Я хвачусь среди замершей ночи
Старой дружбы, сознанья и сил,
И любви, раздувающей ноздри,
У которой бессмертья просил.
 
 
С ненавидящей, тяжкой любовью
Я гляжу, обернувшись назад.
Защищаешься слабой ладонью:
– Не целуй. Мои губы болят.
 
 
Что ж, прощай! Мы в толпе затерялись.
Снилось мне, только сны не сбылись.
Телефоны мои надорвались,
Почтальоны вчистую спились.
 
 
Я вчера пил весь день за здоровье,
За румяные щеки любви.
На кого опустились в дороге
Перелетные руки твои?
 
 
Что за жизнь – не пойму и не знаю.
И гадаю, что будет потом.
Где ты, господи!.. Я погибаю
Над ее пожелтевшим письмом.
 
1967

* * *

 
Ниоткуда, как шорох мышиный,
Я заскребся в родимом краю.
Я счастливый, как пыль за машиной,
И небритый, как русский в раю.
 
 
– Где ты был? – она тихо подсядет,
Осторожную руку склоня.
Но рука, перед тем как погладить,
Задрожит, не узнает меня.
 
1967

Кольцо

 
Вспомни старый трамвай! Среди лязга и пыли
Он летел по кольцу – колесо в колесо.
Ты сходил, он сходил, вы куда-то сходили,
Вы трамвайной судьбы размыкали кольцо.
 
 
Вы клубились по жизни, теряя друг друга,
Рты и души кривила вам ярость борьбы.
Но остался один, не сорвавшийся с круга,
Не постигший разогнутых линий судьбы.
 
 
Каждый день, каждый час вы сменяли друг
                друга.
Вот твоя остановка.
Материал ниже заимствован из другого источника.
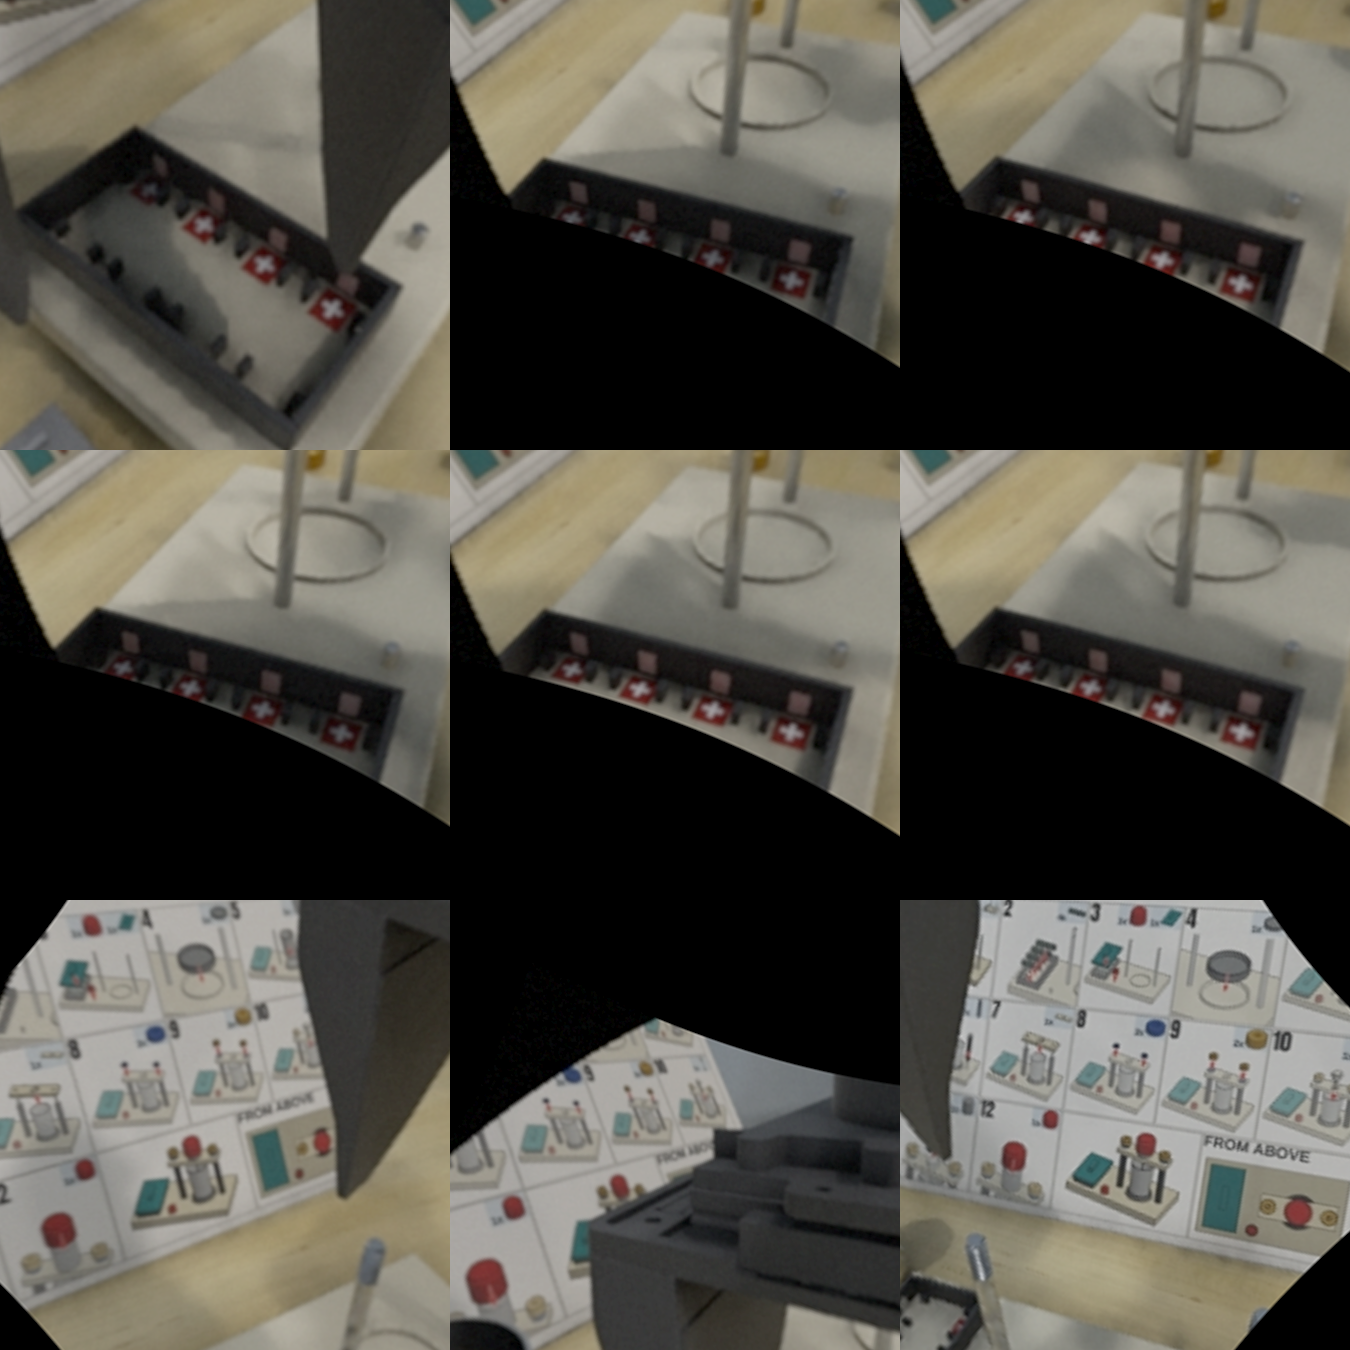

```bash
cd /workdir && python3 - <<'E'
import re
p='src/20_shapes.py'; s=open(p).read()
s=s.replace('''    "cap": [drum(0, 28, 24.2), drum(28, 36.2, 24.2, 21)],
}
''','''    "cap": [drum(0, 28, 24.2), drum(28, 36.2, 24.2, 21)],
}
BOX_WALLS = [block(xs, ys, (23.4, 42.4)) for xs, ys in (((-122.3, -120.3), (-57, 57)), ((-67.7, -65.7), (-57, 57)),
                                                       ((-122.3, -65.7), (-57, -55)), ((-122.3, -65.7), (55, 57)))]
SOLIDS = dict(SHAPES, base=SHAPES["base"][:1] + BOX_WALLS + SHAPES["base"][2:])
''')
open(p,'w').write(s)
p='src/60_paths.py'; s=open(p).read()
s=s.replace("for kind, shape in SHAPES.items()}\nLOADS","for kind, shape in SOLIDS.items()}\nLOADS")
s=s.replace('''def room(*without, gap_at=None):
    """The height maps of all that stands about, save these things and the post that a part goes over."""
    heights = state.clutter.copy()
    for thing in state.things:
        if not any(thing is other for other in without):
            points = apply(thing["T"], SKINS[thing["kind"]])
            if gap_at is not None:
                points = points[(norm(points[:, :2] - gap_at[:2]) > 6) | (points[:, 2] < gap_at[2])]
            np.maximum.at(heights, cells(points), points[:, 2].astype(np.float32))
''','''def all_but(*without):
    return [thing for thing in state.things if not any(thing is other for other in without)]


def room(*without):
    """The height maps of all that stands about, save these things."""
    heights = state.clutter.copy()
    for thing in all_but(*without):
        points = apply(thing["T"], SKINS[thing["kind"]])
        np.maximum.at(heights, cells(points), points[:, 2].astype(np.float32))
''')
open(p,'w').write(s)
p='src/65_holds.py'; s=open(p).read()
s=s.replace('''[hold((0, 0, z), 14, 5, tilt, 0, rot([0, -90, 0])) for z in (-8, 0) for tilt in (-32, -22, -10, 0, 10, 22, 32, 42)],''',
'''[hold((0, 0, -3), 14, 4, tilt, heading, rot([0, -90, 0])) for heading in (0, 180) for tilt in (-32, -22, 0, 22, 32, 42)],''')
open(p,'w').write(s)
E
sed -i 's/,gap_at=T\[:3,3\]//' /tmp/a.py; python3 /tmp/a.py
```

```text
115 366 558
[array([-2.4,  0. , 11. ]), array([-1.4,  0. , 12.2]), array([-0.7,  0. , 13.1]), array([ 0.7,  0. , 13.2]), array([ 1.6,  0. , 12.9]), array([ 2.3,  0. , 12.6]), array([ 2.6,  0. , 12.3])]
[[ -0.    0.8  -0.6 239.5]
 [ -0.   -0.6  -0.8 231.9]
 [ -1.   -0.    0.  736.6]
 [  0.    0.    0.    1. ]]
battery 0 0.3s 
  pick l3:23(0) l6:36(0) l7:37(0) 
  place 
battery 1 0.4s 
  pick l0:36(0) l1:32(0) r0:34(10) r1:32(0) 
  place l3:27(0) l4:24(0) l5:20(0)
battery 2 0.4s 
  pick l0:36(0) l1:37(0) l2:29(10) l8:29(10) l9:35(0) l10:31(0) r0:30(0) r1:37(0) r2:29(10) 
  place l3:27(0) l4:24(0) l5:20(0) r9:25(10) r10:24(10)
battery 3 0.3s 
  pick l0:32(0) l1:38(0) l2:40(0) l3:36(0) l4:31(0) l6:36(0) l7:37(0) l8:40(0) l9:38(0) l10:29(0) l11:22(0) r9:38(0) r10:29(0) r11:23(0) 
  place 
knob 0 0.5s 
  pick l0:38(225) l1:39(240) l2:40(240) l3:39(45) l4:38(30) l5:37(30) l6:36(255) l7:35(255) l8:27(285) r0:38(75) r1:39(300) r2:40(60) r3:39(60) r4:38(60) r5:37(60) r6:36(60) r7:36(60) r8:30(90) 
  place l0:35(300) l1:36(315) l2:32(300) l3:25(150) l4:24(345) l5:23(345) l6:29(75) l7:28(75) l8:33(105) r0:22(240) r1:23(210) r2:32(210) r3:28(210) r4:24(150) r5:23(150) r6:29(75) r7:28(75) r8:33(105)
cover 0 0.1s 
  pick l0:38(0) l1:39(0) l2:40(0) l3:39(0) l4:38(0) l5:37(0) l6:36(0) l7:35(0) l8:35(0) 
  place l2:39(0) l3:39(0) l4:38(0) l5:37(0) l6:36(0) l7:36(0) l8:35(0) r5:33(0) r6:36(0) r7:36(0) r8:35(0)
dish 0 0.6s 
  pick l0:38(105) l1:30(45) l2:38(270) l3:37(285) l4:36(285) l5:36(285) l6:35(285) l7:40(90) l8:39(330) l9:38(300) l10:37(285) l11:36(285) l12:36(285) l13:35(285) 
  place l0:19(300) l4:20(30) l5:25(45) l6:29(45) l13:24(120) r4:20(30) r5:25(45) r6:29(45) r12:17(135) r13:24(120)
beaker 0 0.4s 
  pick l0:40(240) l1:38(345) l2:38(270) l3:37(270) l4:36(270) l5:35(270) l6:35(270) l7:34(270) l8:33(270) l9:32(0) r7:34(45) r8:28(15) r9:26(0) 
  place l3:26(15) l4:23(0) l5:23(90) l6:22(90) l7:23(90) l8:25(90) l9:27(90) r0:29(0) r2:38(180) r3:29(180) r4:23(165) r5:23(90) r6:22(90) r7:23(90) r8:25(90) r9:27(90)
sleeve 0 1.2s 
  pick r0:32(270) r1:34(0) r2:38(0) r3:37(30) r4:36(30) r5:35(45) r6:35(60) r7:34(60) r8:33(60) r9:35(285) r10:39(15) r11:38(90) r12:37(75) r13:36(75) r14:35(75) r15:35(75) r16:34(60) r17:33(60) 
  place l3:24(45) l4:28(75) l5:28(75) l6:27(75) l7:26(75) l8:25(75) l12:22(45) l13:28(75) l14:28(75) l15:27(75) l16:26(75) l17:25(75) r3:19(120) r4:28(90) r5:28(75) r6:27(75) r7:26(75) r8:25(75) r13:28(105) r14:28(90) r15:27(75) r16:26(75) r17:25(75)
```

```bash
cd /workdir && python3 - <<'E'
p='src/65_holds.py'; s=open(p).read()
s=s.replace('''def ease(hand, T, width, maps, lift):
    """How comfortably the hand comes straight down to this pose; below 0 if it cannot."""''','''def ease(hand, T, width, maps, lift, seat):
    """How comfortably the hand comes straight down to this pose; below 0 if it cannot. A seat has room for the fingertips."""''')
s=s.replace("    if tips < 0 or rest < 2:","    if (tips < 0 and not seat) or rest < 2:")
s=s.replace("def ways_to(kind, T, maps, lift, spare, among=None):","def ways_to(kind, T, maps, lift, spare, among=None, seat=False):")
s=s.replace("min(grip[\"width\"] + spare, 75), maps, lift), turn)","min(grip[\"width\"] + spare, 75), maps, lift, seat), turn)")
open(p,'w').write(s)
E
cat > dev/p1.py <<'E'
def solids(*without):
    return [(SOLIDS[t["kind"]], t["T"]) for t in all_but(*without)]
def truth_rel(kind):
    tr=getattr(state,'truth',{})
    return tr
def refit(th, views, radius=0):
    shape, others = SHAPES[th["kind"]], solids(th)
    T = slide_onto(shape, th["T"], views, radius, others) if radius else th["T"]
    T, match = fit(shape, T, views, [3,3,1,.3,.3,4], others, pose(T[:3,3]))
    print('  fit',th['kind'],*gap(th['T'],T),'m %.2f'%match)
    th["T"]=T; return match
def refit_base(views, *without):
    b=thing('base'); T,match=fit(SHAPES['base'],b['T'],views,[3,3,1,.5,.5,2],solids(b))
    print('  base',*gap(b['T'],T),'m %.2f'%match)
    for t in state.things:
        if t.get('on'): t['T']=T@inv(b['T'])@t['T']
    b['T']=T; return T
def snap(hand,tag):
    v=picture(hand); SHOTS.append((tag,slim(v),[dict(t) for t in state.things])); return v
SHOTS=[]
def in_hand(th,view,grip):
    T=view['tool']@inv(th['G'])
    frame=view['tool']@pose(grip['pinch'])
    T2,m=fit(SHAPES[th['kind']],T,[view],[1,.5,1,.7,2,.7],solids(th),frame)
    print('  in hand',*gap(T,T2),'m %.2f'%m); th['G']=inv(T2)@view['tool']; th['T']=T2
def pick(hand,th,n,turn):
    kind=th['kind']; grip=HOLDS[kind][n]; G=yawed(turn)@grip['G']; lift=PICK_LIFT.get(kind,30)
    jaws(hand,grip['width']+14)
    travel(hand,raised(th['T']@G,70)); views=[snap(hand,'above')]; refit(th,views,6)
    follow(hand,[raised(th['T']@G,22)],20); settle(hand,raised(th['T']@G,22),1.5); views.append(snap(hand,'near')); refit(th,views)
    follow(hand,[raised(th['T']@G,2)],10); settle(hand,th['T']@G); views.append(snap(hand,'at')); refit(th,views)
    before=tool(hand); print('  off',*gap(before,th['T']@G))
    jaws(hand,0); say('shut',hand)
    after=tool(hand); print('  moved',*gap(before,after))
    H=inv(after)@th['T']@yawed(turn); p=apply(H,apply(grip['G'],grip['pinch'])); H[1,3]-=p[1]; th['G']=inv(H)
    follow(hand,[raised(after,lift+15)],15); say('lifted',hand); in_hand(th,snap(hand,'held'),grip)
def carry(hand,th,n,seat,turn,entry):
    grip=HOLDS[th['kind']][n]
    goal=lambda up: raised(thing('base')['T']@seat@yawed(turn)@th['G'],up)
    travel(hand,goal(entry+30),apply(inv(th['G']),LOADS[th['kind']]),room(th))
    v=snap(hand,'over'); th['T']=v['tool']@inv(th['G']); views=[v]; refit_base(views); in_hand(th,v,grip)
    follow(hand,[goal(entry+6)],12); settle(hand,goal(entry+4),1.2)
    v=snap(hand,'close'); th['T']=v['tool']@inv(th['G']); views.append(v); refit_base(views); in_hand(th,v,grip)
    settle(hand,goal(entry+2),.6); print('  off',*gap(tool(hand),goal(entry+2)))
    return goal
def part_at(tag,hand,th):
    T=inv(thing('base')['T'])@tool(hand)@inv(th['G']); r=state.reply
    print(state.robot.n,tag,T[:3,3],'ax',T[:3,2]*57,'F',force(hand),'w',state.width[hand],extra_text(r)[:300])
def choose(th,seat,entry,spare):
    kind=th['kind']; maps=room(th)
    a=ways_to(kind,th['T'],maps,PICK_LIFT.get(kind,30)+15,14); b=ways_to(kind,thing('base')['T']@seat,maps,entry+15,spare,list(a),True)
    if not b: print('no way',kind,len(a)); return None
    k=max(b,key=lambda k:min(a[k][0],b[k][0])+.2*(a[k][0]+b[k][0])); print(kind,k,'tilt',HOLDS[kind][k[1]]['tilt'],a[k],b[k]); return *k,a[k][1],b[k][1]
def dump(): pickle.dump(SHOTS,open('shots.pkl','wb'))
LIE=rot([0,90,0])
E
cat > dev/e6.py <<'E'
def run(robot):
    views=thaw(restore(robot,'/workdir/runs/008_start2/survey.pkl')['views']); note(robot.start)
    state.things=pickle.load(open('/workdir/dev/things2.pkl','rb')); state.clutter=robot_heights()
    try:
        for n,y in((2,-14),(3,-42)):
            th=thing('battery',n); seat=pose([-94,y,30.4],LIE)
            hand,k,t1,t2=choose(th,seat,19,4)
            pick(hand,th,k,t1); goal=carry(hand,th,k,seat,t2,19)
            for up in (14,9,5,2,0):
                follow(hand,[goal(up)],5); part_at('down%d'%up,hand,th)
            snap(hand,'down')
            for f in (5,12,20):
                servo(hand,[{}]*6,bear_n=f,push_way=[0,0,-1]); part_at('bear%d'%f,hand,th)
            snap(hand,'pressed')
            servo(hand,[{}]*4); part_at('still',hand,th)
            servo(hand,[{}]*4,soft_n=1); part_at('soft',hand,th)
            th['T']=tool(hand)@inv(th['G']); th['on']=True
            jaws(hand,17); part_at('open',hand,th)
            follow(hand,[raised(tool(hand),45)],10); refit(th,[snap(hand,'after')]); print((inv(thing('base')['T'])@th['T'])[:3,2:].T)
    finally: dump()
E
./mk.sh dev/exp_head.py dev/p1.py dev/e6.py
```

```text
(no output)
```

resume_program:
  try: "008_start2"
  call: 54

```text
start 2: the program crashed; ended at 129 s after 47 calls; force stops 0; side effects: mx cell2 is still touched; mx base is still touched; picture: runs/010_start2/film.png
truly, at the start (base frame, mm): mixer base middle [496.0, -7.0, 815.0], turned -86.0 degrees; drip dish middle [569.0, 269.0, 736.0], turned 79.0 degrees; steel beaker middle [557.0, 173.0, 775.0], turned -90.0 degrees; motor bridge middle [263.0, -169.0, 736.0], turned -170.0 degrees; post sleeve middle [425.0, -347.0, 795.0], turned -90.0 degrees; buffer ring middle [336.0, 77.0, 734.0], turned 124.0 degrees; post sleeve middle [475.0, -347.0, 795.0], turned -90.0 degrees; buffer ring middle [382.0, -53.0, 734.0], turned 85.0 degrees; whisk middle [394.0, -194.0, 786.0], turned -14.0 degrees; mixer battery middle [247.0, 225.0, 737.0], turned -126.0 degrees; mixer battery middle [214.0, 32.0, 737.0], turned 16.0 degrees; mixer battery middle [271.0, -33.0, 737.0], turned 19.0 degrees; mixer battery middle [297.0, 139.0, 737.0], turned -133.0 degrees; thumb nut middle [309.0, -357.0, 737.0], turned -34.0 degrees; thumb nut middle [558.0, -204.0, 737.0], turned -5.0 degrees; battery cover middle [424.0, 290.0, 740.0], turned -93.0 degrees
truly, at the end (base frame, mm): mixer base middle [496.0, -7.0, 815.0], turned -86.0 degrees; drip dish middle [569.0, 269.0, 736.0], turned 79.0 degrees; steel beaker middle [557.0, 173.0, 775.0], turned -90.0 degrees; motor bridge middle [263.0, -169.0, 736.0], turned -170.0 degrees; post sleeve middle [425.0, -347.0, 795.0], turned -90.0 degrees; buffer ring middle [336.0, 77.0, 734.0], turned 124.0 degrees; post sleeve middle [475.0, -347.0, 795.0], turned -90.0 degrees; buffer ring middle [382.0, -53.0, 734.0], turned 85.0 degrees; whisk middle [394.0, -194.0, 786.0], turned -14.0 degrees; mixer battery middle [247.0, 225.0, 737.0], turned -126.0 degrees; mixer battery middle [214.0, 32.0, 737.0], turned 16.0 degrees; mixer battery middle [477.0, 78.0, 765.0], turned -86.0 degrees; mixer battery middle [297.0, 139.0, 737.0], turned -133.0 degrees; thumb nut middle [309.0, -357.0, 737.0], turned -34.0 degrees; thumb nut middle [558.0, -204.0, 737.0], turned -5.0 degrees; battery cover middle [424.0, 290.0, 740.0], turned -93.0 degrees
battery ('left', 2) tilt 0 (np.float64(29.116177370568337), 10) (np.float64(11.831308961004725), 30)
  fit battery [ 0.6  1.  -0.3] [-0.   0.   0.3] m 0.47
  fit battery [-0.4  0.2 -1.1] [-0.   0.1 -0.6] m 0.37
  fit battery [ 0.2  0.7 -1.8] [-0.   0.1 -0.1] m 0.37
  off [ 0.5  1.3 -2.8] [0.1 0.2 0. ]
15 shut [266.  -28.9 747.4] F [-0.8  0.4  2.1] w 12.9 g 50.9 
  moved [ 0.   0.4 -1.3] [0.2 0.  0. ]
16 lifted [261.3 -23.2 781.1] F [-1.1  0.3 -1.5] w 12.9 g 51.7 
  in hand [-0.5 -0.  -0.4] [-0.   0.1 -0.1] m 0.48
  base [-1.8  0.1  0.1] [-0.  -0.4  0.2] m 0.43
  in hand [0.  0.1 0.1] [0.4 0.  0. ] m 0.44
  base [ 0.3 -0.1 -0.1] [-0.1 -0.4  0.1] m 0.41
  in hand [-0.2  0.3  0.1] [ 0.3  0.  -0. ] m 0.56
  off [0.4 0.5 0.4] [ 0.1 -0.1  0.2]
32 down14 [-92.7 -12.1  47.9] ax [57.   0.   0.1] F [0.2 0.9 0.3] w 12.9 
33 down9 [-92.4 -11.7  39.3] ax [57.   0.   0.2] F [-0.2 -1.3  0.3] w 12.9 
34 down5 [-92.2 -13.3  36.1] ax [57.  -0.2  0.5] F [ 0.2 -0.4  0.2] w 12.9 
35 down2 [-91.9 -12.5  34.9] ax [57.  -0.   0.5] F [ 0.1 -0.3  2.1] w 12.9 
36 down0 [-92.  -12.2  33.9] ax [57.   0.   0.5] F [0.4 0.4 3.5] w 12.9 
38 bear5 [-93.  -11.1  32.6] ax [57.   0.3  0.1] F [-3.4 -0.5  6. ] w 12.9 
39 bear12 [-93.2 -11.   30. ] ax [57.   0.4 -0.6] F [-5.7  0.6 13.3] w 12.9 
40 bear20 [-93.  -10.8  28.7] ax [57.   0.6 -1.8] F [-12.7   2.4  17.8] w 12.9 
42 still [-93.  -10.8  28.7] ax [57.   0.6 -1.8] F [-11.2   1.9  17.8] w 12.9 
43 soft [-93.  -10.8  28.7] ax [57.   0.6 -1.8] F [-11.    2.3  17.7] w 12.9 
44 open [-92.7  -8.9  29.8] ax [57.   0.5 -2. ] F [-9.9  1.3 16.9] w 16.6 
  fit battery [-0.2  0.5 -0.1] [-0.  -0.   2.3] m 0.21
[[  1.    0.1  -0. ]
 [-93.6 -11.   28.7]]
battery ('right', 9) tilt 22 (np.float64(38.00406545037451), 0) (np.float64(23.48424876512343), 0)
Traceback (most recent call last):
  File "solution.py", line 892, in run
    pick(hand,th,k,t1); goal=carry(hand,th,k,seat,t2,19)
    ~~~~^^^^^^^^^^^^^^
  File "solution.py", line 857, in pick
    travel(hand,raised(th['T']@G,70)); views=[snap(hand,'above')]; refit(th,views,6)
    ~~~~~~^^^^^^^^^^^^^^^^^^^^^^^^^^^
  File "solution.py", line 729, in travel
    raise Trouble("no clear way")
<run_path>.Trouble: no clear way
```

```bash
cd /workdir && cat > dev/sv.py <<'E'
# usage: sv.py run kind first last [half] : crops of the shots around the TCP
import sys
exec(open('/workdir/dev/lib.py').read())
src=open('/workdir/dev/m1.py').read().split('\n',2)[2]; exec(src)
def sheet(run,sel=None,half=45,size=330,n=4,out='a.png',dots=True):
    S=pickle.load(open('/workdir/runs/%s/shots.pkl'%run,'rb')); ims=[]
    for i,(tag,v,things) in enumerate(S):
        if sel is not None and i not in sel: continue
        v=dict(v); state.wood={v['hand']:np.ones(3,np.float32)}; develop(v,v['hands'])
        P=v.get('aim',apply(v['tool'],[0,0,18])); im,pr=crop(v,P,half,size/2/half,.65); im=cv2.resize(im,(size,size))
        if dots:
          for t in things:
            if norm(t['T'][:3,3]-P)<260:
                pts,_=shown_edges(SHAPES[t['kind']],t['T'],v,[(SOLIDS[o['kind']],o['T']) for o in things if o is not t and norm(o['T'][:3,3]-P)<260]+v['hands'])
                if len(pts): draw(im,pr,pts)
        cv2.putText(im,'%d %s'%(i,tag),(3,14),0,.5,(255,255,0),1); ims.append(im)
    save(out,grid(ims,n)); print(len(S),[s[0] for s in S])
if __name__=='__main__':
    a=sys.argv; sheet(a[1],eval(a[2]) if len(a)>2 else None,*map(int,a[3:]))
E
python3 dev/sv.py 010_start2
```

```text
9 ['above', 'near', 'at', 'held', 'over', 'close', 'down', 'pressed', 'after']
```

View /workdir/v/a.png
Приехал, вставай!
Показалось, что не было жизни вне круга,
Человеку, водившему этот трамвай.
 
 
Показалось, что в мире всегда он пребудет,
Этот замкнутый круг, этот бег без конца.
Но трамвай изломался, стал пылью. А люди
И не знали о том человеке кольца.
 
 
Между тем говорили, что каждое утро
Где-то в городе кружится некий старик.
Остановится, пальцем поманит – как будто
Что-то хочет сказать, изо рта только скрип.
 
 
И нелепым волчком он упал среди улиц,
Притворился ли мертвым иль кончил свой век?
Но его башмаки на ногах шевельнулись,
Поднялись и продолжили прерванный бег.
 
 
Башмаки! В эту чушь ни один не поверил.
Самый храбрый слегка изменился в лице.
Башмаки? Подтащил башмаки и примерил
И пошел против воли метаться в кольце.
 
 
Ты кричала, любовь! Он тебя не услышал.
Неизменному другу не подал руки.
Растворился, исчез, но из круга не вышел.
И продолжили дьявольский бег башмаки.